Mediaumat.news – Pakar Fiqih Muamalah KH Muhammad Shiddiq al-Jawi menuturkan orang yang menunda qadha sehingga masuk Ramadhan hanya berkewajiban qadha dan tidak wajib membayar fidyah.

“Orang yang menunda qadha sehingga masuk Ramadhan, hanya berkewajiban qadha, tidak wajib untuk membayar fidyah. Sementara dalam hal waktu mengqadha, qadha wajib dilaksanakan selewat-lewatnya pada bulan Sya’ban dan berdosa jika seseorang menunda qadha sehingga masuk Ramadhan berikutnya,” tuturnya dalam acara Kajian Fiqih: Belum Qadha Puasa, Ramadhan Datang Lagi, Jumat (9/4/2021) di kanal YouTube Khilafah Channel.

Ia mengatakan, barangsiapa yang belum mengqadha puasa Ramadhan yang lalu, kemudian telah datang lagi Ramadhan berikutnya, maka perlu dilihat terlebih dahulu alasan penundaan qadha tersebut. “Jika penundaan itu karena ada uzur syar’i, seperti sakit, menyusui, atau hamil, maka tidak mengapa. Demikianlah menurut semua mazhab tanpa ada perbedaan pendapat,” ujarnya.

Namun jika penundaan qadha itu tanpa ada uzur, menurutnya, orang tersebut berdosa. “Ia berdosa jika menunda qadha sampai masuk Ramadhan tanpa uzur syar’i,” tegasnya.

Ia menilai, waktu qadha yang kuat adalah pendapat jumhur ulama yakni mengqadha puasa Ramadhan waktunya adalah terbatas, bukan lapang (muwassa’) sebagaimana pendapat Imam Abu Hanifah. “Maka qadha wajib dilakukan sebelum masuknya Ramadhan berikutnya. Jika seseorang menunda qadha tanpa uzur sehingga masuk Ramadhan berikutnya, dia berdosa,” ujarnya.

Ia mengutip dalilnya dari hadis Aisyah RA yang berkata, “Aku tidaklah mengqadha sesuatu pun dari apa yang wajib atasku dari bulan Ramadhan, kecuali pada bulan Sya’ban sehingga wafatnya Rasulullah.”

Menurutnya, meskipun hadis ini hadis mauquf yaitu merupakan perbuatan, perkataan, dan diamnya sahabat, yang dalam hal ini adalah perkataan atau perbuatan Aisyah RA, namun dihukumi hadis marfu’, yaitu hadis yang isinya adalah perbuatan, perkataan, dan diamnya Rasulullah SAW.

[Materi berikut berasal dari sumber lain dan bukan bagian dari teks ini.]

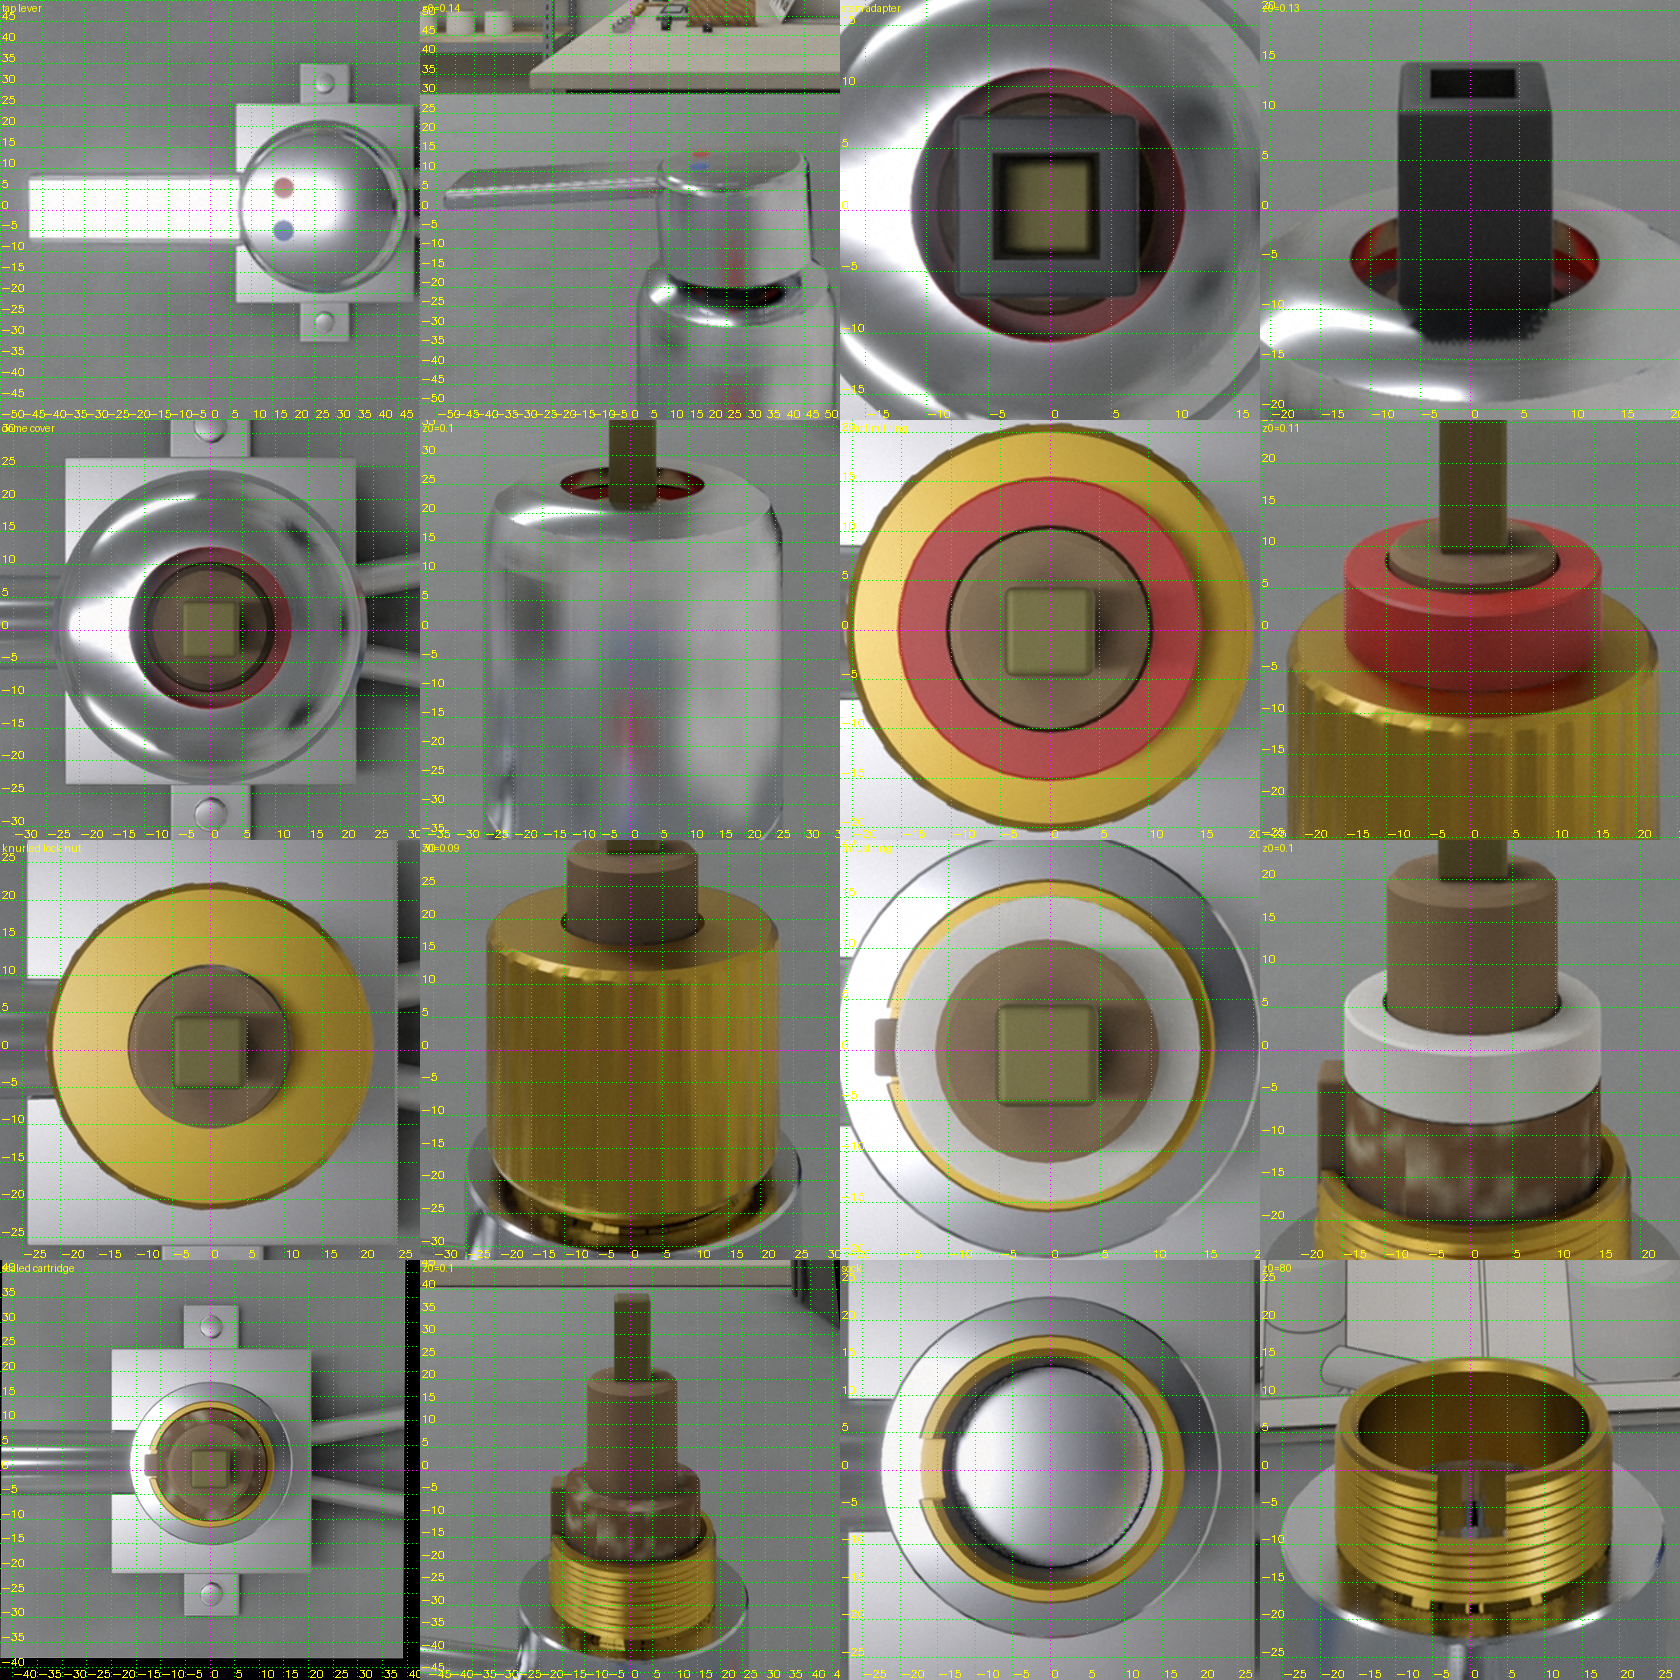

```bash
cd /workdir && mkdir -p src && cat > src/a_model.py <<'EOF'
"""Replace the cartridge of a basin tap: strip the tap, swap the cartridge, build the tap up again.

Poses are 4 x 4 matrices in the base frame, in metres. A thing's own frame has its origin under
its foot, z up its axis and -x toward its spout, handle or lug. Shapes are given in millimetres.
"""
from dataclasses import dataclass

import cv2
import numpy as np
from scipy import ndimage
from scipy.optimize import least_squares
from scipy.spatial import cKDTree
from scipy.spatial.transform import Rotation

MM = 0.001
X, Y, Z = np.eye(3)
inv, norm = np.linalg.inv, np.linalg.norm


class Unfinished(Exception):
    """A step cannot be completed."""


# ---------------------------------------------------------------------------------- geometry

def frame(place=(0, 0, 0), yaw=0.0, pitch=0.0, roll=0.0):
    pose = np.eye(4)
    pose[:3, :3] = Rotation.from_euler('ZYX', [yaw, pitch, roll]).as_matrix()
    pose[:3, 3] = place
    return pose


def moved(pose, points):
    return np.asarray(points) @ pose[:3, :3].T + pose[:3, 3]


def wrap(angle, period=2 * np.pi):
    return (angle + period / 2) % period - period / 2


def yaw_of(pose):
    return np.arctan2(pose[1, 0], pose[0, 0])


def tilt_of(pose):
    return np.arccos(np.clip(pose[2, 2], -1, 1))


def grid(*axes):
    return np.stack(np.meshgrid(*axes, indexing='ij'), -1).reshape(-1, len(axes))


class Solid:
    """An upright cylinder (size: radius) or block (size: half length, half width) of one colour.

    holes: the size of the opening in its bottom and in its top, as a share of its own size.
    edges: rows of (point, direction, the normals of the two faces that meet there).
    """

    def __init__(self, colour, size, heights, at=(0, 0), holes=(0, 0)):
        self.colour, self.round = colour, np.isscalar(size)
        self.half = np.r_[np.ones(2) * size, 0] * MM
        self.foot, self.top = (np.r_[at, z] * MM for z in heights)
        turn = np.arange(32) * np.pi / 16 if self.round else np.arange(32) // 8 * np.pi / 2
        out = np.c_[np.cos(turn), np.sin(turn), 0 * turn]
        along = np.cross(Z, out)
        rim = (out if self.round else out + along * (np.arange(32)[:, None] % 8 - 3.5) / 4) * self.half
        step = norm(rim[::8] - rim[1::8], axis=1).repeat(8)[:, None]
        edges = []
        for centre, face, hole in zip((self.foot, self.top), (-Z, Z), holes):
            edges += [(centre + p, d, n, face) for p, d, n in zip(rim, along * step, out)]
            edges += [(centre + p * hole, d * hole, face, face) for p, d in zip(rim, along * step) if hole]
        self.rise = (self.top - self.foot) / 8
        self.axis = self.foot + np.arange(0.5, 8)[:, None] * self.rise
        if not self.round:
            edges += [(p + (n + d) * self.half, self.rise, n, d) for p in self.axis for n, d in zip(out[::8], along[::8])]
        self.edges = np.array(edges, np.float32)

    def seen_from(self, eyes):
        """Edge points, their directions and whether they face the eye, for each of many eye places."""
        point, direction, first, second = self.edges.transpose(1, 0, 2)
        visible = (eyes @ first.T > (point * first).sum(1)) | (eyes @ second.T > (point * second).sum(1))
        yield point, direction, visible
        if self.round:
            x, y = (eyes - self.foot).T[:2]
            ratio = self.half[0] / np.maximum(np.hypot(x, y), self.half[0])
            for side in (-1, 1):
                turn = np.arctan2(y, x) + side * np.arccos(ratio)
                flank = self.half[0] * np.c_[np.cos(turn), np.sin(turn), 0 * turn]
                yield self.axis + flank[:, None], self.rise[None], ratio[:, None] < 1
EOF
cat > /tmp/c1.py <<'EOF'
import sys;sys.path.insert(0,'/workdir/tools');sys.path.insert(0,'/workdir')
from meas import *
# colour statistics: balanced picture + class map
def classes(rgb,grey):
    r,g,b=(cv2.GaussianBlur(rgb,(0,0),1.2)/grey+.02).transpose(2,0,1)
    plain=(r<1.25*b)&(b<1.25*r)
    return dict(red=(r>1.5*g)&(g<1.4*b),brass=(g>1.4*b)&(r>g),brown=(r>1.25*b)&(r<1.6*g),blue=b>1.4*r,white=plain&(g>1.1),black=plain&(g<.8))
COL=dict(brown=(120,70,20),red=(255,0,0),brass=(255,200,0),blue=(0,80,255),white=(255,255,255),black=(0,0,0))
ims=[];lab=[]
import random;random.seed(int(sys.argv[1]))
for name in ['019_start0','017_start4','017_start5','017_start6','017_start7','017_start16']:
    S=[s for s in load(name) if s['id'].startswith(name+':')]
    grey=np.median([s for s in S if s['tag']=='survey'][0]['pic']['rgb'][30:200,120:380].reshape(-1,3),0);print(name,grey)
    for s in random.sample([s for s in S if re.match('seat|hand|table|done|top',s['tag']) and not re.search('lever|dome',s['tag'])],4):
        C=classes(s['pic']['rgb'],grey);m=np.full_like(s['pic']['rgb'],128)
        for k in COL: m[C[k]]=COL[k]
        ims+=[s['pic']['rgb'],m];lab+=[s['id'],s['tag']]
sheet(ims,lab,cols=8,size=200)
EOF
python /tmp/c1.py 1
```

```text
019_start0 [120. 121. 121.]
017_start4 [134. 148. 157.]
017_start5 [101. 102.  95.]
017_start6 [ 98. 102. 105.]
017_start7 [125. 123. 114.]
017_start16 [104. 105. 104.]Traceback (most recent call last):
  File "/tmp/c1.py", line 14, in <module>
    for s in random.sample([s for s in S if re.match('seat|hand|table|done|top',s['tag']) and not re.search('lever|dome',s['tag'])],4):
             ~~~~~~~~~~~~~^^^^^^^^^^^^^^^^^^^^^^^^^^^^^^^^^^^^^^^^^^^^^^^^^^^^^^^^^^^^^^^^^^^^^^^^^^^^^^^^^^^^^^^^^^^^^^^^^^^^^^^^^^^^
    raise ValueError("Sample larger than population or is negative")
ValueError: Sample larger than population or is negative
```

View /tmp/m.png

“Adakalanya secara redaksional sebuah hadis adalah mauquf, tetapi secara hukum adalah hadis marfu’. Hadis ini memang bukan sabda Nabi, tetapi ucapan Aisyah. Hadis ini mengandung qarinah atau isyarat bahwa Aisyah melakukan itu karena sepengetahuan Rasulullah SAW karena Aisyah ini jelas adalah istri Nabi dan Nabi mengetahui itu. Artinya pendapat Aisyah ini mendapat pengesahan dari Nabi karena Nabi mengetahuinya dan mereka hidup satu rumah,” jelasnya.

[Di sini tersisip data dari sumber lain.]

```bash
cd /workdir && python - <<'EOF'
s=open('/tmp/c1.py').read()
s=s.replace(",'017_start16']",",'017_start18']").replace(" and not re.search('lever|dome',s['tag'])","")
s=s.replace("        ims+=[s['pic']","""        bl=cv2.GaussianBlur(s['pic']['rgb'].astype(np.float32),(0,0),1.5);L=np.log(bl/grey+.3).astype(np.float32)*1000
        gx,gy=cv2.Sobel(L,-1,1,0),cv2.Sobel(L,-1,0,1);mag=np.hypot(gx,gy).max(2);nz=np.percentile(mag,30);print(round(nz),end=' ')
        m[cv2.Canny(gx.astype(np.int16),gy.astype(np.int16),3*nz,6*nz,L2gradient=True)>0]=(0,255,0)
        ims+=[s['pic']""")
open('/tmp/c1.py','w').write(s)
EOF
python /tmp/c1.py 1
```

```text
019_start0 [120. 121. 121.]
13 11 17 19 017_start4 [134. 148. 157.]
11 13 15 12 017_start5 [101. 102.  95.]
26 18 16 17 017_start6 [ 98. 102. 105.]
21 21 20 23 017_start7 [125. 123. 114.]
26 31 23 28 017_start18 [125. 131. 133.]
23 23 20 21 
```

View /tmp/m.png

“Ada dugaan kuat apa yang dilakukan Aisyah ini semata-mata bukan pendapat pribadinya, melainkan sepengetahuan Rasulullah SAW. Jadi, dengan kata lain hadis Aisyah ini secara redaksional sebuah hadis adalah mauquf, tetapi secara hukum adalah hadis marfu’,” ujarnya.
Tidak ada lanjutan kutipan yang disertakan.